Harper’s is pleased to announce Things Behind the Sun, Los Angeles-based artist Ish Lipman’s second solo exhibition with the gallery. The presentation features new oil paintings by Lipman and opens Saturday, August 10, 6–8pm, with a reception attended by the artist.
Lipman, who grew up in California, has always maintained a complex regard for the environment: be it through the ocean’s perilous tides or the climate’s fickle ways, he knows the infinite power it holds over human life. Lipman’s hypnotic compositions embody this existential plight. The artist’s spindly figures writhe amidst haunting landscapes, from enigmatic seas where threatening waves greet tender night skies, to electric green pastures made treacherous with looming sinkholes. Together, the works that comprise Things Behind the Sun ask the viewer to consider human encounters within the natural world, unraveling anthropocenic command over the uncertainties of the environment.

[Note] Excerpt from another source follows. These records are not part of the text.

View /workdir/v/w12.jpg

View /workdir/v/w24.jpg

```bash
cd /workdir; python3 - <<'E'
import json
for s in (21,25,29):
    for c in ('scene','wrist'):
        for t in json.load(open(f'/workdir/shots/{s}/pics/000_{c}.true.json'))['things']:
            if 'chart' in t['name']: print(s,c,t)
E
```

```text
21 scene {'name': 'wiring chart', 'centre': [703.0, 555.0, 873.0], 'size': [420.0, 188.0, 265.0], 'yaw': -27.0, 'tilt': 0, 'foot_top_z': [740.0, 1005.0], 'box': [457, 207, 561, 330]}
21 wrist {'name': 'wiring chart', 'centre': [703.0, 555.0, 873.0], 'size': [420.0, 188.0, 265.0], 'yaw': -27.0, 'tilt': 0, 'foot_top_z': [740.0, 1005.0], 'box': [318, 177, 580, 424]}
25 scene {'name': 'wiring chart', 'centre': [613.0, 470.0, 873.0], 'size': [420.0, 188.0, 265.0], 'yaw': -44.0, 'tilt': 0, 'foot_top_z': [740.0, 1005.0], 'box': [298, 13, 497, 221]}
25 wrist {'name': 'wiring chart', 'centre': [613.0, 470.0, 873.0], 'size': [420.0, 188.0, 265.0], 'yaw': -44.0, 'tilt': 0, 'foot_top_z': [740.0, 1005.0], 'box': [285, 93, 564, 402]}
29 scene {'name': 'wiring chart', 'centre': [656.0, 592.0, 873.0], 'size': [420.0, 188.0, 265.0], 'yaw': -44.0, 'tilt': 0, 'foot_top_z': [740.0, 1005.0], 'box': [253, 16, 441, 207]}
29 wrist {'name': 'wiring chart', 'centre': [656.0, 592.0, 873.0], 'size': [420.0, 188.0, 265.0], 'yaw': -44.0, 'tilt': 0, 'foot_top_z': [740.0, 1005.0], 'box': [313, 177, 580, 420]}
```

Often, Lipman’s works feel cinematic, like stills from a supernatural film. In the titular triptych, an illuminated figure saunters around a verdant field at night. The glowing subject wears a billowing dress that reflects the deep indigo sky. Casting an otherworldly aurora of green and blue light, the sky appears to shape the landscape like a celestial current—its hues orbit along the horizon and pulse into the earth, brightening a pond that dips into the middle of the meadow. With this effulgent palette of cool tones, the scene verges on the uncanny, channeling the eclectic spirit of dreamscapes and the material reality of evening’s mysteries.
This threshold between the real and surreal is rendered again in The House Opening to the Sea. In this enigmatic scene, a figure peers out of a brick house overlooking cerulean waters. With expansive open windows, the structure does not stand a chance against the impending flood that could override the stability of the residence. Like in many of the featured works, Lipman expertly toys with scale and fragility: the protagonist’s lithe form is no match to the prowess of the indefatigable landscape. The ocean, in fact, already seems to have crept into the home: along the bottom corners of the painting spheres of turquoise brim along the steps of the domestic space.
Throughout these scenes of climactic trepidation, Lipman ultimately bestows a necessary tenet: as much as humankind attempts to interrupt the organic ebb and flow of life, nature will always run its course, sometimes at the expense of its inhabitants. Things Behind the Sun reveals the unsettling force of this persistent truth. The artist’s paintings—esoteric yet bound by the realities of existence on the planet—illustrate the cautionary tension between humans and the land, prompting viewers to linger amidst the unease.
Ish Lipman (b. 1995, San Francisco, CA) received a BA from University of California, Santa Cruz in 2018, and an MFA from School of the Art Institute of Chicago in 2022. In 2019, Lipman attended Skowhegan School of Painting and Sculpture. His work has been the subject of solo and two-person presentations at Andrew Rafacz, Chicago (2024); Long Story Short, Paris (2023); Harper’s, New York (2023); Praz-Delavallade, Los Angeles (2022); Sulk Gallery, Chicago (2022); and Cypress College, Cypress, CA (2018). Reviews of his work have appeared in New City Art and Ocula. Lipman lives and works in Los Angeles.